本发明属于基因工程技术领域,尤其涉及一种基于运动发酵单胞菌內源CRISPR‑Cas系统的基因组编辑方法及其应用。本发明的目的在于以Z.mobilis 4为模式菌株,利用其自身基因组编码的I‑F型CRISPR‑Cas系统搭建一套基因组编辑平台。为在该菌株及类似细胞中开展基础研究与应用研究提供一套强大的工具,促进代谢工程、系统生物学及合成生物学的发展。其技术方案要点包括:构建含人工CRISPR表达单元的质粒;针对目标位点选取guideRNA序列;将guideRNA引物序列构建至含人工CRISPR表达单元的质粒上;将供体DNA序列构建至载体上,获得编辑质粒;将编辑质粒转化至感受态细胞中进行编辑。

Description

一种基于运动发酵单胞菌內源CRISPR-Cas系统的基因组编辑 方法及其应用
技术领域
本发明属于基因工程技术领域,尤其涉及一种基于运动发酵单胞菌內源CRISPR-Cas系统的基因组编辑方法及其应用。
背景技术
近年来,利用微生物进行代谢工程、系统生物学及合成生物学等方面的研究取得了良好的进展,为理性化设计、构建微生物细胞工厂,利用生物体活细胞或酶对可再生生物质,如纤维素等进行物质转化,生产生物能源,实现生物冶炼的工业化提供了重要的理论基础。生物能源再生化是解决人类目前面临的资源、能源短缺及环境污染严重等问题的有效手段之一。

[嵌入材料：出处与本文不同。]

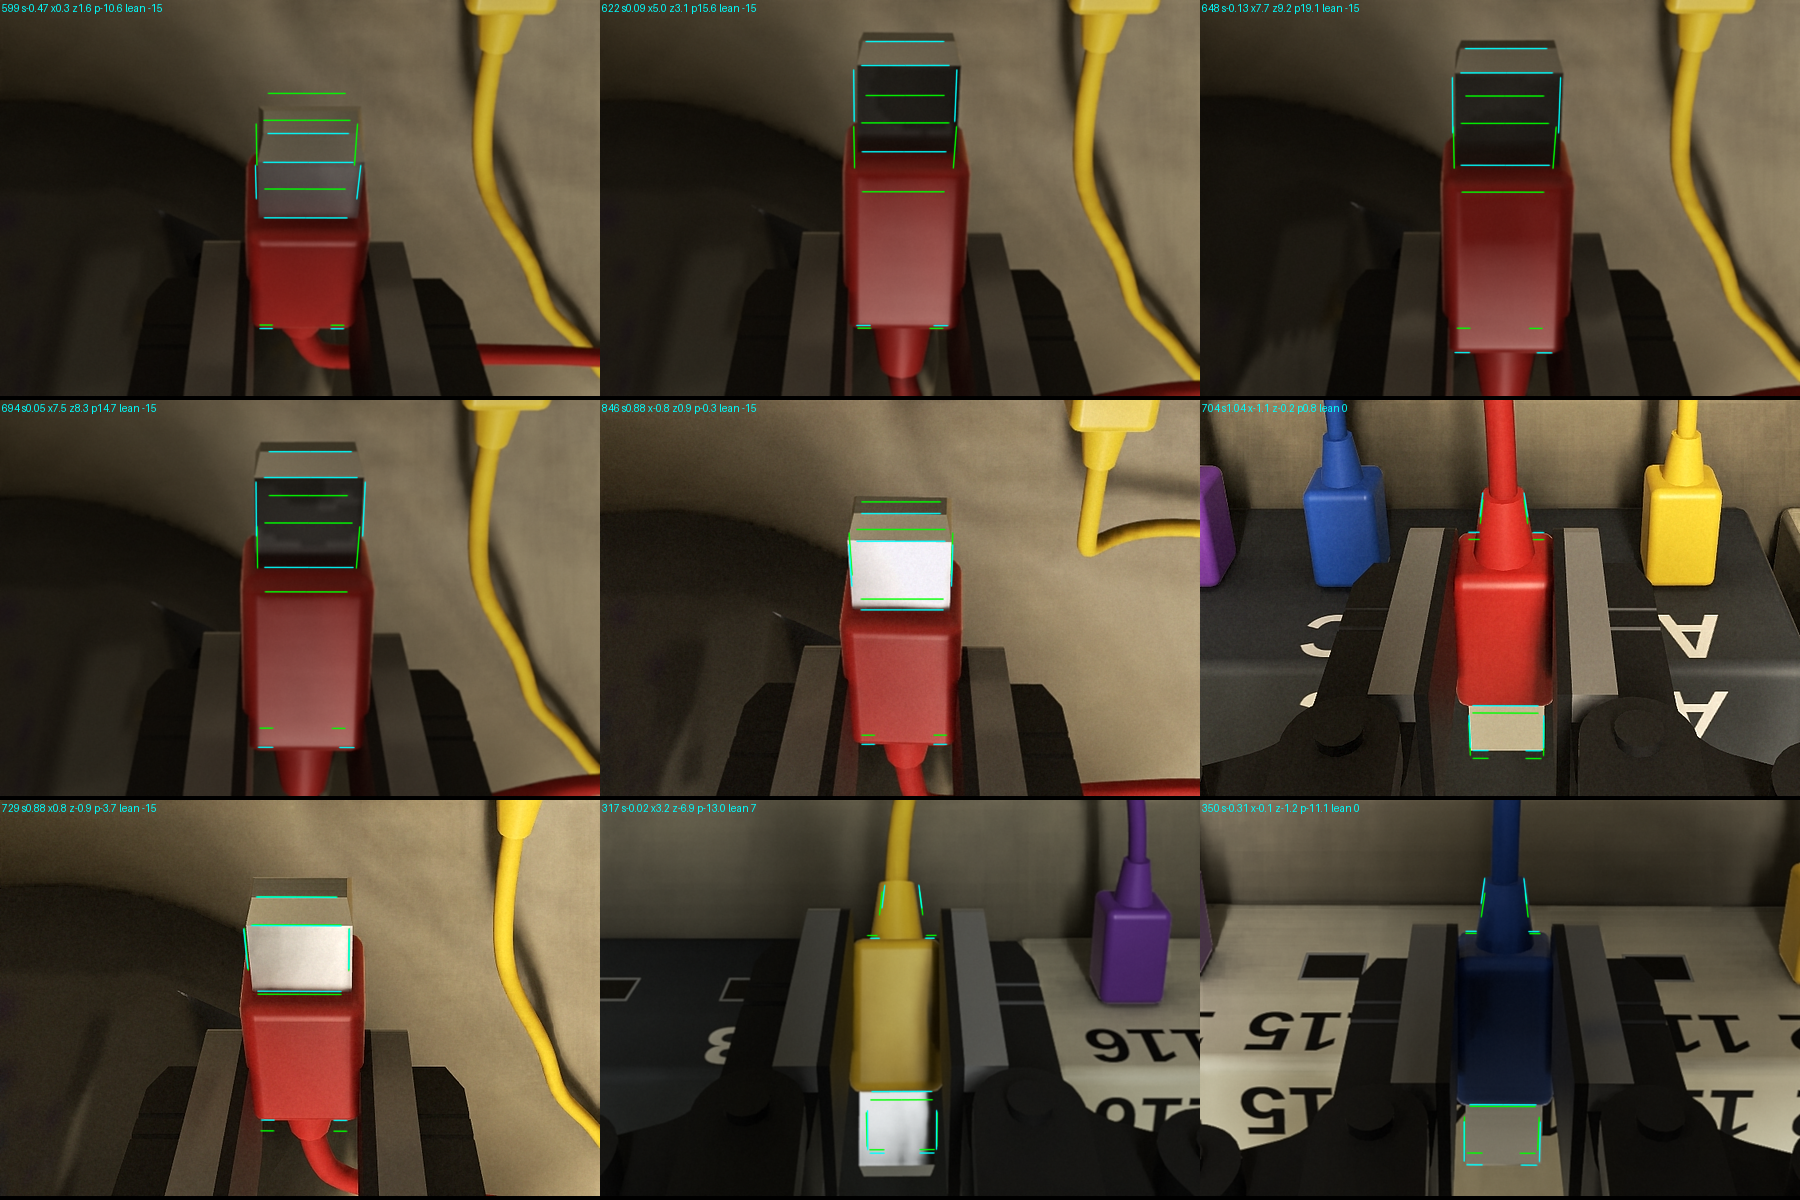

运动发酵单胞菌(Zymomonas mobilis,Z.mobilis)具有理想微生物细胞工厂的相关特性:(1)能天然产酒精,对酒精耐受性高,可以利用玉米秸秆水解物生产10.7%(v/v)的高浓度纤维素酒精;(2)是目前已知的唯一可以在厌氧条件下通过Entner-Doudoroff(ED)途径代谢葡萄糖或果糖生产乙醇的微生物,其每代谢一分子的葡萄糖或者果糖只产生一分子的ATP,产能低,因而大部分碳源(>95%)被转化为产物乙醇,只有约2-2.6%的碳源用于细胞生长,目标产物产率非常高;(3)基因组大小仅为约2Mbp,在开展基因组精简工作,构建最适基因组细胞工厂方面具有很大优势。此外,运动发酵单胞菌可在广泛的温度(24-45℃)及pH范围(3.5-7.5)生长,是公认的GRAS(Generally Recognized As Safe)菌株。因此,运动发酵单胞菌可作为生物质再生能源的模式生产菌株,已引起了研究者们的广泛关注;分析其生理和遗传等特性、理性设计与构建工程菌株、解析其代谢网络和调控机制等,也成为了研究的热点。
开展细胞生理和遗传特性分析、工程菌株理性设计与构建、代谢网络和调控机制解析等工作,需要在细胞内对基因组DNA序列进行可控改变。对于具有优良的微生物细胞工厂特性的运动发酵单胞菌,亟需一个高效且精确的基因组编辑系统来实现对其的充分研究和利用。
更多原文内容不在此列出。